Имам Шамиль (Ибрагимова) - страница 431

— Пойдем помолимся, в молитве — утешение, — сказал он Али-Кадию.

Поздно ночью вернулся имам домой. Гази-Магомед ждал его. Шамиль подошел, сел рядом.

— Отец, что будем делать? — спросил сын.

— Биться до конца, — ответил имам.

— А если, не дай аллах, мы не устоим, что станет с женами, детьми? — дрогнувшим голосом спросил Гази-Магомед.

— Я сам думал об этом и решил…

— Что ты решил, папа?

— Умертвить всех.

Гази-Магомед, вздрогнув, побледнел, но тьма скрыла растерянность и бледность бывшего наиба Караты.

— Это надо сделать, — сказал Шамиль.

— Кто может на это пойти?

— Ты! Магомед-Шафи слишком юн и слаб душой. Не волнуйся, тебе не придется вонзать в каждую грудь кинжал. Под стены дома подложишь порох. Женам и детям прикажешь войти, укрыться в доме и не выходить без позволения, затем сделаешь то, что надо сделать. И я с вами, двумя сыновьями, в руки им не дамся, не позволю надругаться над трупами нашими. В самую критическую минуту вы будете держаться рядом. Мы выйдем через подземный ход к обрыву над рекой. Младшего ты схватишь за одну руку, я — за другую. После того как подам знак — бросимся. Души покинут тела, река захоронит останки.

Шамиль говорил низким грудным голосом, тихо, спокойно, как будто читал предсмертную молитву. Сердце Гази-Магомеда сжалось, по телу поползли холодные мурашки. Смерть не пугала его, пугала разлука с любимой молодой женой Каримат. Будут ли они на этом свете еще вместе? Но он тут же отогнал расслабляющие мысли и ответил отцу:

— Я сделаю все, что ты велишь, и так, как ты прикажешь!

Имам верил Гази-Магомеду как самому себе. Больше того, сын иногда казался отцу жестче и тверже. Это оттого, говорил Шамиль сам себе, что Гази-Магомед недоучен, не умудрен знаниями.

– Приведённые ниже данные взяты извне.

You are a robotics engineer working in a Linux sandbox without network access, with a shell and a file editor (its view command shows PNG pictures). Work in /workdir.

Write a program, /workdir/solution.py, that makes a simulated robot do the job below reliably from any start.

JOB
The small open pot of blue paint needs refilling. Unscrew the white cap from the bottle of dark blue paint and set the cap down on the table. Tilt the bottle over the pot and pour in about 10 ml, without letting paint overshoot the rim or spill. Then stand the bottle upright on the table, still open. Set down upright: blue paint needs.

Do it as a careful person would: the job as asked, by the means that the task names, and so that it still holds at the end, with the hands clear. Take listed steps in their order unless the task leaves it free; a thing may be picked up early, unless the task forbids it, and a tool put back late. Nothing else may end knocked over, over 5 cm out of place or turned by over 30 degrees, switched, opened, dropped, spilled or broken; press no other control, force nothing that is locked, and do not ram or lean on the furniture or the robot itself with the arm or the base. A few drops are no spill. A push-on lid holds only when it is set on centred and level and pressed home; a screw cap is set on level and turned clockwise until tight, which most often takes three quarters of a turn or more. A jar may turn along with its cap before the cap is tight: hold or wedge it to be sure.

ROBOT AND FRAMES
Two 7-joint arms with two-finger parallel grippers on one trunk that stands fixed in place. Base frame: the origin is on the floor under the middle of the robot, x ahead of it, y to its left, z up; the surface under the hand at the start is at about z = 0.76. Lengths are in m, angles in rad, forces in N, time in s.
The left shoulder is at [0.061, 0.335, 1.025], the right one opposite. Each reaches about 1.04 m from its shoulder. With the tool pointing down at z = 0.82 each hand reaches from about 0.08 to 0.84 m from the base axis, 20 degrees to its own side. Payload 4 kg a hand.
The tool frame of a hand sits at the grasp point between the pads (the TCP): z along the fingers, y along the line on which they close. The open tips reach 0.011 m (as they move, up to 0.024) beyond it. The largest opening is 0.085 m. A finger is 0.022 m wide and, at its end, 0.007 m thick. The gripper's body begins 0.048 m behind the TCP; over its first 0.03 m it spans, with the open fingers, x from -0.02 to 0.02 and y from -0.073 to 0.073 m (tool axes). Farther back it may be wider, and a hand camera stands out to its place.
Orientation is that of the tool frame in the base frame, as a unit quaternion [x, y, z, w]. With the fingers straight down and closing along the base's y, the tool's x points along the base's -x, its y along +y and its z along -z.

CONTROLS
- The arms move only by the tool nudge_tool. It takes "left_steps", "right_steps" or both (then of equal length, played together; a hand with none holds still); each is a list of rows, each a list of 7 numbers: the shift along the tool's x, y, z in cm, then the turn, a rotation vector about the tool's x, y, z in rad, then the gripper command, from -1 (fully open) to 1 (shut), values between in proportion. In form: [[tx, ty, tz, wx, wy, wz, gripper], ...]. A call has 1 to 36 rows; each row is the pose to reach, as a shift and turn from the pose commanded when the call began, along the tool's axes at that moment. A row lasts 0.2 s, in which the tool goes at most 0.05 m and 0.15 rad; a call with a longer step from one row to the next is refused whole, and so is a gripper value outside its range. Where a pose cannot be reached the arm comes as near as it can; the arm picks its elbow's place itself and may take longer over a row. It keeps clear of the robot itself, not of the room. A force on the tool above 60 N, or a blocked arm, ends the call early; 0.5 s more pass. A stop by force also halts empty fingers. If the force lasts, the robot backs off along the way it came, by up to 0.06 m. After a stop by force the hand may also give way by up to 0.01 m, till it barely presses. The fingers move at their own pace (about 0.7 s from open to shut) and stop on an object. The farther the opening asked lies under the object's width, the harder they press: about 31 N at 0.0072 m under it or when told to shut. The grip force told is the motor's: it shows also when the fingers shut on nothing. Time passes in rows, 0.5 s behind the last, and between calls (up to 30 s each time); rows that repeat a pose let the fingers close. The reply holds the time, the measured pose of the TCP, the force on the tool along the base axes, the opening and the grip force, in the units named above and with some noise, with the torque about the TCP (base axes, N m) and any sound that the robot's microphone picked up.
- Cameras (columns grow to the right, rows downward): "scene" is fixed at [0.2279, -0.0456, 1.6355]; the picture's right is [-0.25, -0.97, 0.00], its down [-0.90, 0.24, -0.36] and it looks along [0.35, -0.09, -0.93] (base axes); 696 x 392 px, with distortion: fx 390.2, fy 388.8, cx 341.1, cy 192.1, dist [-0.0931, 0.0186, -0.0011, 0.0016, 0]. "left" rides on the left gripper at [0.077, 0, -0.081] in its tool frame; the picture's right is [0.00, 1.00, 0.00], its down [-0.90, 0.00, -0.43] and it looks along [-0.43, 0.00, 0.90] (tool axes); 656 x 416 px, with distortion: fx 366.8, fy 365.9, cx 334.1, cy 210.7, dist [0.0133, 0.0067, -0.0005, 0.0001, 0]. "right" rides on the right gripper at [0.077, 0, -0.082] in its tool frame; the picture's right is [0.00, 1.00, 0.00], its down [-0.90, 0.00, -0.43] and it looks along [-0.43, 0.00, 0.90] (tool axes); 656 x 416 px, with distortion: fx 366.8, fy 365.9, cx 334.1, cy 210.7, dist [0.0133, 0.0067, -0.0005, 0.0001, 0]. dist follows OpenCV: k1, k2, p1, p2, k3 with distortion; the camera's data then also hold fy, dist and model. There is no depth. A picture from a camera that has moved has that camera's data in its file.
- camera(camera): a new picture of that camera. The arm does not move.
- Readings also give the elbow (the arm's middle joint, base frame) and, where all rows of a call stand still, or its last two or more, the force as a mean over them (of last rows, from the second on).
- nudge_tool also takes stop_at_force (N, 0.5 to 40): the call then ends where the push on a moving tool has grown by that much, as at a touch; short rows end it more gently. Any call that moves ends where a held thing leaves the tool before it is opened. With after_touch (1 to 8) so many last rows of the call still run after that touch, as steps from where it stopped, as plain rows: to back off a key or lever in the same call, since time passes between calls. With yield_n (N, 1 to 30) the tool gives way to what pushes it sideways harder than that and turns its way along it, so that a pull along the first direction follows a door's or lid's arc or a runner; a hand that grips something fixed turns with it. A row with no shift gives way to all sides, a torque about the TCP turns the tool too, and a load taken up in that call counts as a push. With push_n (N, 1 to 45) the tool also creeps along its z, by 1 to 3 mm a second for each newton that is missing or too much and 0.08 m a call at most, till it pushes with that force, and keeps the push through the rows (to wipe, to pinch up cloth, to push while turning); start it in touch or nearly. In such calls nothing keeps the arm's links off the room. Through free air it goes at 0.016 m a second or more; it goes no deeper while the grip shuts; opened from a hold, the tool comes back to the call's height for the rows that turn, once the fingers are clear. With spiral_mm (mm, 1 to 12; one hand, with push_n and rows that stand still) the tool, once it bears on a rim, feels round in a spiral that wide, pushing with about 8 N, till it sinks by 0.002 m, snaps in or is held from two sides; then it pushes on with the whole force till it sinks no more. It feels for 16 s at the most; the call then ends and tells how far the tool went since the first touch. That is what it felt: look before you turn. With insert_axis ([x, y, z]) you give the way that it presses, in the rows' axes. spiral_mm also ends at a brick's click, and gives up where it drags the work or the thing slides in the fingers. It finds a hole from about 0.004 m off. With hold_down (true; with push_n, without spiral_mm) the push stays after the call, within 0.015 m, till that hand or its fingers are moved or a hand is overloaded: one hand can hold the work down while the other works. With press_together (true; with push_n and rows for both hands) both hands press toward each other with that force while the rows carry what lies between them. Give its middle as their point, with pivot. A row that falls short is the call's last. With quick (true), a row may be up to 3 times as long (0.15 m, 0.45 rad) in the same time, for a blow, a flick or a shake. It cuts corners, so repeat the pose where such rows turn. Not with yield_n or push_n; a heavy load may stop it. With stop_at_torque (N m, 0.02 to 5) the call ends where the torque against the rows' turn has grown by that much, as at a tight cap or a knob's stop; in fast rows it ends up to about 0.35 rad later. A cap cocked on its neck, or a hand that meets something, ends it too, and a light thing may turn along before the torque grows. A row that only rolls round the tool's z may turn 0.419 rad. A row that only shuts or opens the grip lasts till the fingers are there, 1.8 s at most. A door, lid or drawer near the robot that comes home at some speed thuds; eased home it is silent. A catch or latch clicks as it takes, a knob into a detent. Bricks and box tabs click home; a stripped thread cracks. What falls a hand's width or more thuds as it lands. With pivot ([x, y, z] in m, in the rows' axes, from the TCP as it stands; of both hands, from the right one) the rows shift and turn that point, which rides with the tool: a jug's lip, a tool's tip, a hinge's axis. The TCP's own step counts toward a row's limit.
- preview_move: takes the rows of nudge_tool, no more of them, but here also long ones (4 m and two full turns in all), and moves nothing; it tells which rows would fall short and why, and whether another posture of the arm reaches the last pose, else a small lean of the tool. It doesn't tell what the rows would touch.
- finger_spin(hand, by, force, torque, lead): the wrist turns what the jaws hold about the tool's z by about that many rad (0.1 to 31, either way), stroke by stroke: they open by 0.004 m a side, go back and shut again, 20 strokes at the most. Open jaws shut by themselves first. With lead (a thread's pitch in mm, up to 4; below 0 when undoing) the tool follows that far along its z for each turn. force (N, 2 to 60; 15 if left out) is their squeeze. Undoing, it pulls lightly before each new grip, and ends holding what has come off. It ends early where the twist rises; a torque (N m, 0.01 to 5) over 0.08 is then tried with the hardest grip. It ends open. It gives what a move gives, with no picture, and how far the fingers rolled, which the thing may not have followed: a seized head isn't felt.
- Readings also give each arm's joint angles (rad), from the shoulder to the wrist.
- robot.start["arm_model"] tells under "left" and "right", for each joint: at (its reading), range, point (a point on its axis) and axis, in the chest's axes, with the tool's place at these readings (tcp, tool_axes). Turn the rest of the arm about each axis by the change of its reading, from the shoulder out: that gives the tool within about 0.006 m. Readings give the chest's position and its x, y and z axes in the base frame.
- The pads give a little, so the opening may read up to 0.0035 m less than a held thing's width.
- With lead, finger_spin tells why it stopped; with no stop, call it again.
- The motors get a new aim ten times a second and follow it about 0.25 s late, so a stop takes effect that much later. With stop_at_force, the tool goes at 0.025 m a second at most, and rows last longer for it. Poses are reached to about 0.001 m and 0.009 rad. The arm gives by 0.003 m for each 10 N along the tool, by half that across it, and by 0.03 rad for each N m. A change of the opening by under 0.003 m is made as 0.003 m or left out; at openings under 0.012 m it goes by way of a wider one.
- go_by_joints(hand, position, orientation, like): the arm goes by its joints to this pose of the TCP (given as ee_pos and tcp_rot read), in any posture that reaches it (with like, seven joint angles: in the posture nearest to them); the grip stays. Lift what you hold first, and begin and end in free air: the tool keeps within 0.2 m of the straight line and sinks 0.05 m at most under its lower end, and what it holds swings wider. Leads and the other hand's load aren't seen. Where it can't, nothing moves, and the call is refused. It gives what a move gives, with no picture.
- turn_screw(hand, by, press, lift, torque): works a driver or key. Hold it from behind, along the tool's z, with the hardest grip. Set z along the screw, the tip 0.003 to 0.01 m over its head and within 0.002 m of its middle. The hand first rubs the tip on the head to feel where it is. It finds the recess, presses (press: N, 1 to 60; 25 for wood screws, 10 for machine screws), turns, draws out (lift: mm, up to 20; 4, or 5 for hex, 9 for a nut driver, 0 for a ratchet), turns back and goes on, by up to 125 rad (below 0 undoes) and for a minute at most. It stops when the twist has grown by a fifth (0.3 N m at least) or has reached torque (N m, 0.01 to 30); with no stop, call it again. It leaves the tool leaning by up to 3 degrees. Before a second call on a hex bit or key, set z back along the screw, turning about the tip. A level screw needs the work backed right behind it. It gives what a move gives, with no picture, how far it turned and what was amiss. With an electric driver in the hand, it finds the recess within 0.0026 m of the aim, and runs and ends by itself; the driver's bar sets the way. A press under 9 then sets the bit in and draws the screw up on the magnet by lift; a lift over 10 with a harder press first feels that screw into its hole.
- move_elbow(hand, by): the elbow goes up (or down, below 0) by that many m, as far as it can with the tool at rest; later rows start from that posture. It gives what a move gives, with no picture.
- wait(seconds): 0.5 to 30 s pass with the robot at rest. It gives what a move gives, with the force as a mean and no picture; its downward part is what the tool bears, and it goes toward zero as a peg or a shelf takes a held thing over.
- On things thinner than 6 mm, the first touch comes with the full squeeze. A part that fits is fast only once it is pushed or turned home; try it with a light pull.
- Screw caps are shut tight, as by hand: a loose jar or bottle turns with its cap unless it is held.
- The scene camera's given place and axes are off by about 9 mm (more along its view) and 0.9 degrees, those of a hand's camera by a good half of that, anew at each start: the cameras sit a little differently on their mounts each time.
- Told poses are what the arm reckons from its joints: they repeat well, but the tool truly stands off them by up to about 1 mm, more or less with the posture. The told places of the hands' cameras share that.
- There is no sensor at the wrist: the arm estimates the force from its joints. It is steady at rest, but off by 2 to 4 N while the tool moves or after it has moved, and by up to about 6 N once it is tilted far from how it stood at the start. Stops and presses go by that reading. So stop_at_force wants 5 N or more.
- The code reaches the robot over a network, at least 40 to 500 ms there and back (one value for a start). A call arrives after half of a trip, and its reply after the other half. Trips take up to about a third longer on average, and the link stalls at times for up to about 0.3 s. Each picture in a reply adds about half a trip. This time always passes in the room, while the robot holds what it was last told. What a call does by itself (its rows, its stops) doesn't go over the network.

— Сделать подкопы под стены дома и заложить порох нужно заранее, — сказал Гази-Магомед.

— Не спеши, это можно сделать и завтра. Решение мое еще не окончательное… Может быть, мне придется умереть одному. Ответственен за все один я перед богом и людьми. — Шамиль заговорил быстро. Он был не в силах скрыть внутреннее волнение при мысли о гибели всех родных и близких. — А может, тебе и Магомеду-Шафи лучше остаться с ними. Отрезок своего пути я прошел. То, что делал, делал по совести, для родины и народа. Душа моя не содрогнется на том свете, подходя к мосту Сират — тонкому, как волос, острому, как бритва, который переброшен через ад. Сам пророк мне протянет руку и не даст остановить Ризвану[63]. Пусть осмелятся так же пройти изменники, чья совесть черна, как погасшие угли. Путь им укажет Малик[64].

— Отец, раз в жизни позволь мне ослушаться. Если ты пожелаешь оставить меня с семьями, я откажусь, хочу принять смерть рядом с тобой.